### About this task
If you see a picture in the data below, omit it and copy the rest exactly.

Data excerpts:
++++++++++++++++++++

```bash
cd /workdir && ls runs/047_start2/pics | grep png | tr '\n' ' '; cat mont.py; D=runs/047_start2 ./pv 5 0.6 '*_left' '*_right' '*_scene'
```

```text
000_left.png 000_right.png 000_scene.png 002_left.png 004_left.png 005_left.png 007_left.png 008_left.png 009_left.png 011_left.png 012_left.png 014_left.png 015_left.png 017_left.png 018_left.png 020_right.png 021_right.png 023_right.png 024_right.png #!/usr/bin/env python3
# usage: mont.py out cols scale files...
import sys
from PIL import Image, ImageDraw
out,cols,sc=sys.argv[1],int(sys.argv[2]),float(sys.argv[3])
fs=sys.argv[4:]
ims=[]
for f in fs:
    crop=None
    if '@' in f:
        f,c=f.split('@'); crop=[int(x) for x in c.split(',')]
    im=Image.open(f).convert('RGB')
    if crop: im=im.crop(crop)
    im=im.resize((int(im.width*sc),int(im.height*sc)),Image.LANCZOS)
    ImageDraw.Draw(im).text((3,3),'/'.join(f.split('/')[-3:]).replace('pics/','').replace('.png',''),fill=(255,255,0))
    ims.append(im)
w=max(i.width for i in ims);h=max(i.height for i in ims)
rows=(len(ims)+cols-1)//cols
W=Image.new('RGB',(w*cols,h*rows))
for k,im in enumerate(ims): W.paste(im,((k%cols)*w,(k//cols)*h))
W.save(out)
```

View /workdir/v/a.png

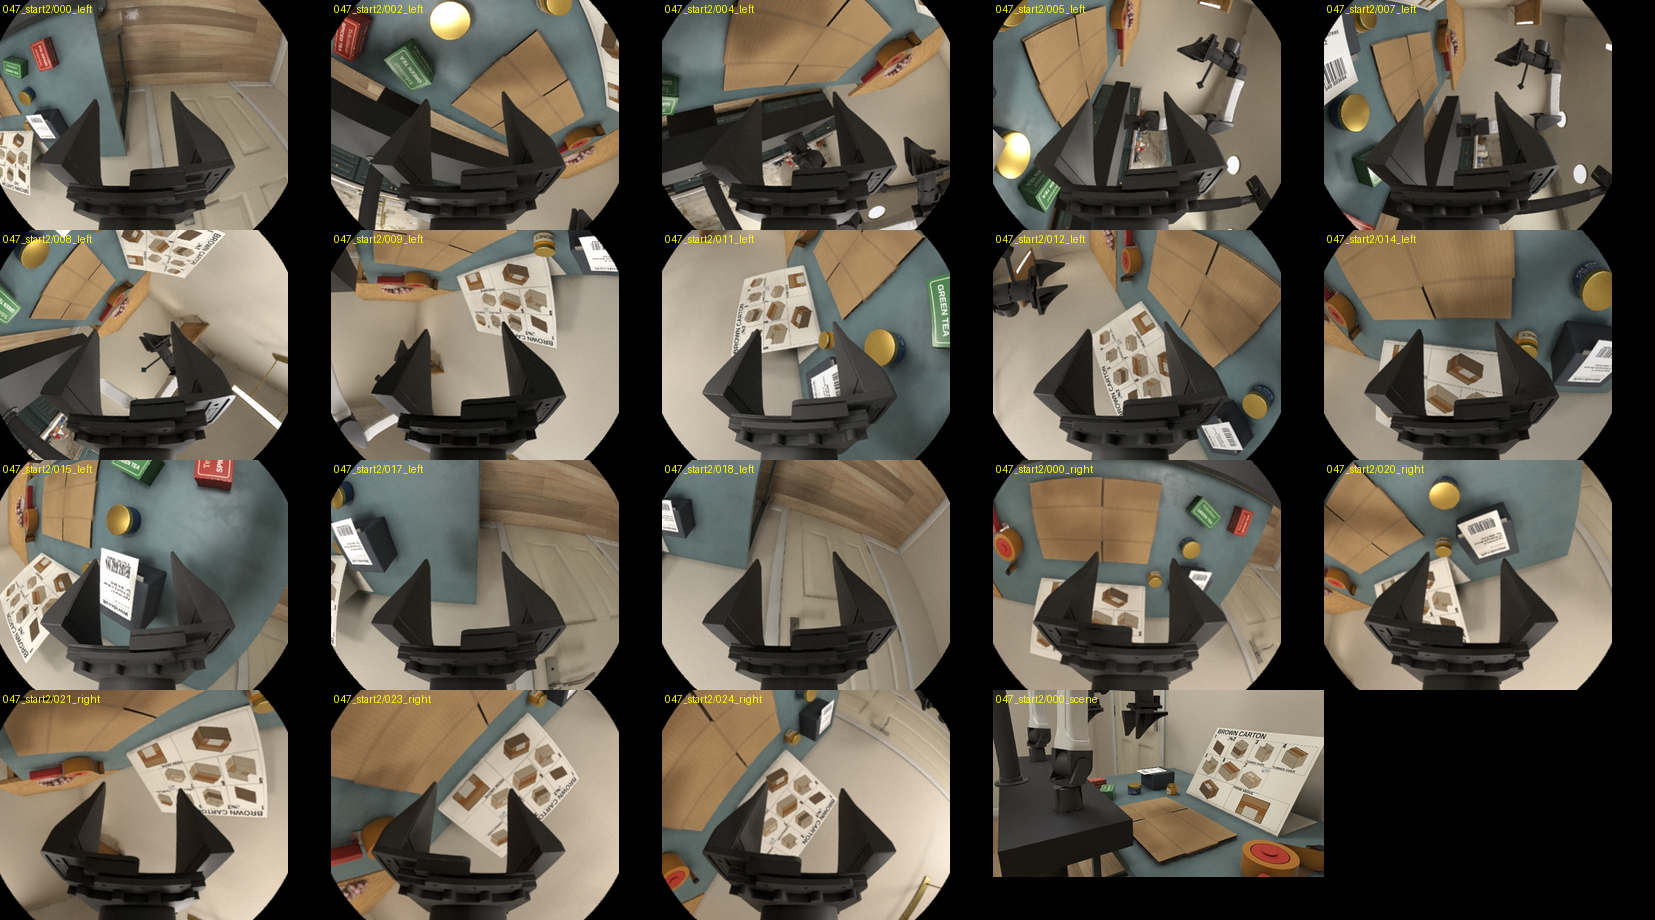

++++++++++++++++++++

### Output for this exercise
```bash
cd /workdir && ls runs/047_start2/pics | grep png | tr '\n' ' '; cat mont.py; D=runs/047_start2 ./pv 5 0.6 '*_left' '*_right' '*_scene'
```

```text
000_left.png 000_right.png 000_scene.png 002_left.png 004_left.png 005_left.png 007_left.png 008_left.png 009_left.png 011_left.png 012_left.png 014_left.png 015_left.png 017_left.png 018_left.png 020_right.png 021_right.png 023_right.png 024_right.png #!/usr/bin/env python3
# usage: mont.py out cols scale files...
import sys
from PIL import Image, ImageDraw
out,cols,sc=sys.argv[1],int(sys.argv[2]),float(sys.argv[3])
fs=sys.argv[4:]
ims=[]
for f in fs:
    crop=None
    if '@' in f:
        f,c=f.split('@'); crop=[int(x) for x in c.split(',')]
    im=Image.open(f).convert('RGB')
    if crop: im=im.crop(crop)
    im=im.resize((int(im.width*sc),int(im.height*sc)),Image.LANCZOS)
    ImageDraw.Draw(im).text((3,3),'/'.join(f.split('/')[-3:]).replace('pics/','').replace('.png',''),fill=(255,255,0))
    ims.append(im)
w=max(i.width for i in ims);h=max(i.height for i in ims)
rows=(len(ims)+cols-1)//cols
W=Image.new('RGB',(w*cols,h*rows))
for k,im in enumerate(ims): W.paste(im,((k%cols)*w,(k//cols)*h))
W.save(out)
```

View /workdir/v/a.png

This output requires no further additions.